Jakarta Anggota Ombudsman RI Yeka Hendra Fatika menyoroti tingkat produktivitas sawit Indonesia yang dinilai masih rendah, bahkan kalah dari Malaysia. Dia mencatat ada potensi kerugian akibat tidak produktifnya lahan sawit mencapai Rp 185 triliun.
Dia mengatakan, rata-rata nasional produktivitas lahan adalah 12,8 ton per hektar Tandan Buah Segar (TBS). Jika dibandingkan, produktivitas optimal yang pernah dicapai Perusahaan kelapa sawit di Malaysia dengan Sertifikasi MSPO 95 persen adalah 19 ton per hektar. Artinya, ada perbedaan sekitar 5,2 ton per hektar.
Yeka membagi potensi kerugian itu pada dua variabel. Pertama, produktivitas dari kebun rakyat. Kurang produktifnya kebun sawit rakyat dipengaruhi rendahkan peremajaan sawit rakyat (PSR).

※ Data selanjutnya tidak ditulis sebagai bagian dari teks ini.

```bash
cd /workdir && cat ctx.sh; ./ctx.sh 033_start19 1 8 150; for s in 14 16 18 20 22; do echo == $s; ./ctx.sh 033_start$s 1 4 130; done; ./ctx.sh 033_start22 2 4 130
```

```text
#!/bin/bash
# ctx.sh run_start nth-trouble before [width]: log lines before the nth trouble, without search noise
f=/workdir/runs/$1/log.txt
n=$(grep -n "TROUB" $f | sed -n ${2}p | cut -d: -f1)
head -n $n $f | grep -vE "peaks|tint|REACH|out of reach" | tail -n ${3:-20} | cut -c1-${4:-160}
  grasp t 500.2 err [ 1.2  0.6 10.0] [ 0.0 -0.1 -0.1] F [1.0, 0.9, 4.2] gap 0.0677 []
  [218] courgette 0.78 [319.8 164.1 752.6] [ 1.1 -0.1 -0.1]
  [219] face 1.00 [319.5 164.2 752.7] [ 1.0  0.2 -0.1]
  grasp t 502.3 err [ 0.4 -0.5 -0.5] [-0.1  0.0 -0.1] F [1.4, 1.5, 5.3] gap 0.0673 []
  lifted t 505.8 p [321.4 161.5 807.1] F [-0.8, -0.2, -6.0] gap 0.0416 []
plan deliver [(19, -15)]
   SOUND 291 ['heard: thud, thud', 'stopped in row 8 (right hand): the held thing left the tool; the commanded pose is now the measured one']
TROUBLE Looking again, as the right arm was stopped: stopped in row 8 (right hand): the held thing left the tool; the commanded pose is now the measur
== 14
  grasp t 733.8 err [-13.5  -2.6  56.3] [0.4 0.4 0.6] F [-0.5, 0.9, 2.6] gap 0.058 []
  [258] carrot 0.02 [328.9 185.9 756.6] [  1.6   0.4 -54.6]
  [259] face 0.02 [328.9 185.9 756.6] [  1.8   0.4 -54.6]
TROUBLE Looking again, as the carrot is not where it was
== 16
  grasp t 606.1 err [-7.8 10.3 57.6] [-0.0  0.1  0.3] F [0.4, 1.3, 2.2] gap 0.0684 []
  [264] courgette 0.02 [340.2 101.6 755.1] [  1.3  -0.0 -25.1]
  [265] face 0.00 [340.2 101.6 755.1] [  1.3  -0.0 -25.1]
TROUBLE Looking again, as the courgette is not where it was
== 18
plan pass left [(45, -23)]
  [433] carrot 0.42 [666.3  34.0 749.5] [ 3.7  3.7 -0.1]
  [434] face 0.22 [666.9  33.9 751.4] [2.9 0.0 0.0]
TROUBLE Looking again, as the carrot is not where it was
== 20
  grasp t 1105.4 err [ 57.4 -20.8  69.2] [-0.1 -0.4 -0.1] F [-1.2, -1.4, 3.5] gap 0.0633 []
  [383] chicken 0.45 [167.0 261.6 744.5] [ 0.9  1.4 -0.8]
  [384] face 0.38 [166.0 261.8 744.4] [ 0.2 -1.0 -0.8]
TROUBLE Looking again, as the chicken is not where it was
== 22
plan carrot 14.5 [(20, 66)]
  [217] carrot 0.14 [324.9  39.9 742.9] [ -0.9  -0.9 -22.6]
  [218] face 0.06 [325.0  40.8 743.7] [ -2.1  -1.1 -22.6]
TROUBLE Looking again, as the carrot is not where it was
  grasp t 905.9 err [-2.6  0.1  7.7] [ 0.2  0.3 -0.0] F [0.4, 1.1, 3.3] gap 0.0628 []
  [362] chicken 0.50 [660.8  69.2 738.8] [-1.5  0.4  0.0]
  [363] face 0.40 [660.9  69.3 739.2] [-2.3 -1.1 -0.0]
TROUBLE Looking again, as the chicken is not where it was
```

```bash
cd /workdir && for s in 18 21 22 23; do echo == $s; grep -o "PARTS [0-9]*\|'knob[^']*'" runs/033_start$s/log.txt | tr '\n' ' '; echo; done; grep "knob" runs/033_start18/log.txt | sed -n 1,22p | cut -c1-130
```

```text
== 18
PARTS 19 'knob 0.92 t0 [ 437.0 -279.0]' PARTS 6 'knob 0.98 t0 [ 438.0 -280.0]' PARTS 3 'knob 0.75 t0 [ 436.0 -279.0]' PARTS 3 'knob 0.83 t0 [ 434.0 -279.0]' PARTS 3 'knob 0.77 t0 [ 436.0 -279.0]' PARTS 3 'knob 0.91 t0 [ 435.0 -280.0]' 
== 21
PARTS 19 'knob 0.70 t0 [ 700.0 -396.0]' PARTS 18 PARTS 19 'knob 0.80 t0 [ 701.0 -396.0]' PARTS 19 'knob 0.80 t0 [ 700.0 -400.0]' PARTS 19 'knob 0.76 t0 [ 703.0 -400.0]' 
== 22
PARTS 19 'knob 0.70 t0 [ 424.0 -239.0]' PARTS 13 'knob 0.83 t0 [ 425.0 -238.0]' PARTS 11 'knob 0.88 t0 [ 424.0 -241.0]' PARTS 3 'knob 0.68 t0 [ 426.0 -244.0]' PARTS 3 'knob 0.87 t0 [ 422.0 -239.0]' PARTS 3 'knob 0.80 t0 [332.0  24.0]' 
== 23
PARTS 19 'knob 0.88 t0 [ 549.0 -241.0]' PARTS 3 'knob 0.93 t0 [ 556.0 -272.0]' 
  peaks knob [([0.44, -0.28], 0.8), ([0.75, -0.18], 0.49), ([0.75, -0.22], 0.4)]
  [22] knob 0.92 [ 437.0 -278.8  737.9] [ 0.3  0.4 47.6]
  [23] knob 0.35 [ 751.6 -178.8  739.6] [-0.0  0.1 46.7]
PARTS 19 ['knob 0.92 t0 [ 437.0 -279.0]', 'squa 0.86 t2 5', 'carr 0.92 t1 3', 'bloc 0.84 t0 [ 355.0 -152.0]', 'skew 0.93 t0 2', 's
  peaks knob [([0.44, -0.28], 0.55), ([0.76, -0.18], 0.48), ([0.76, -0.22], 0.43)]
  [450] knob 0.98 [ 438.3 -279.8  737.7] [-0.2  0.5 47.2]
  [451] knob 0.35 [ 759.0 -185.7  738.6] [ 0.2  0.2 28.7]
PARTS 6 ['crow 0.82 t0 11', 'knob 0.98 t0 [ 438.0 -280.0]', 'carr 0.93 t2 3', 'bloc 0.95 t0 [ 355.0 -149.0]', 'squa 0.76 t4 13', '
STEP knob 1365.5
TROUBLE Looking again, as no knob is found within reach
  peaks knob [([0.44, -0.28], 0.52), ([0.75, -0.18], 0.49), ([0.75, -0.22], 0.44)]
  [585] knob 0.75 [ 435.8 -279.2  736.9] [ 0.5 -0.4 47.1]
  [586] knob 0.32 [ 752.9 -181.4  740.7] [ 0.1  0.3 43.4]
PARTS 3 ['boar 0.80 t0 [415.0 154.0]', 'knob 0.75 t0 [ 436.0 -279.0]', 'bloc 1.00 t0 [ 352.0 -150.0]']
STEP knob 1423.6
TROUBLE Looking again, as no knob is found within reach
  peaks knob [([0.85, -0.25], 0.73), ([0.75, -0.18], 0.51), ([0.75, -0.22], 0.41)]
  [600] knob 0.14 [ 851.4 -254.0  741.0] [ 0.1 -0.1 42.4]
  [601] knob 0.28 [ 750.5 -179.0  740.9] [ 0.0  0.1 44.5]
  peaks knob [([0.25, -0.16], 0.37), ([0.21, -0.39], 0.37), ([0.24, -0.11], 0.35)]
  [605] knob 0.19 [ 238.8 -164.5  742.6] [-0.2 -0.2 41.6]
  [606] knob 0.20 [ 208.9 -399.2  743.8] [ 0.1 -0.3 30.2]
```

Tidak optimalnya produktivitas lahan dapat disebabkan antara lain karena rendahnya capaian PSR. Kondisi ini dapat mengakibatkan potensi kerugian, kata Yeka di Kantor Ombudsman RI, Jakarta, Senin (18/11/2024).
Dalam hitungannya, pada setiap selisih produksi 6,2 ton/hektar kebun sawit rakyat (6 juta ha) pada harga tandan buah segar (TBS) Rp3.000/kg maka potensi kerugian perkebunan kelapa sawit rakyat adalah sejumlah Rp 111,6 triliun per tahun.
Kedua, Yeka menyoroti produktivitas lahan perkebunan kelapa sawit juga dapat disebabkan oleh praktek perkebunan yang tidak memenuhi standar ISPO. Saat ini sertifikasi ISPO baru mencapai 35 persen, sertifikasi ISPO salah satunya mengatur mengenai standar kualitas bibit.
Potensi kerugian dari aspek kualitas bibit pada setiap selisih produksi 3,8 ton TBS per hektar untuk luasan perkebunan perusahaan sawit di Indonesia yang belum berstandar ISPO, 65 persen dikali 10 juta hektar, maka potensi kerugian perkebunan sawit adalah Rp 74,1 triliun per tahun, tuturnya.
Pembibitan
Dia menjelaskan, pembibitan yang baik sesuai regulasi adalah ketika kebun berisi tanaman dengan varietas non tenera sejumlah kurang dari 2,5 persen. Namun, saat ini varietas non tenera yang tertanam di kebun masih tinggi, yaitu di atas 70 persen.
Dengan pembibitan yang baik produktivitas dapat naik 30 persen, saat ini rata-rata produktivitas 12,8 ton/hektar dapat naik menjadi 16,6 ton/hektar, kata dia.
Jika dijumlahkan, berkaitan dengan aspek produktivitas, ada potensi kerugian mencapai Rp 185,7 triliun.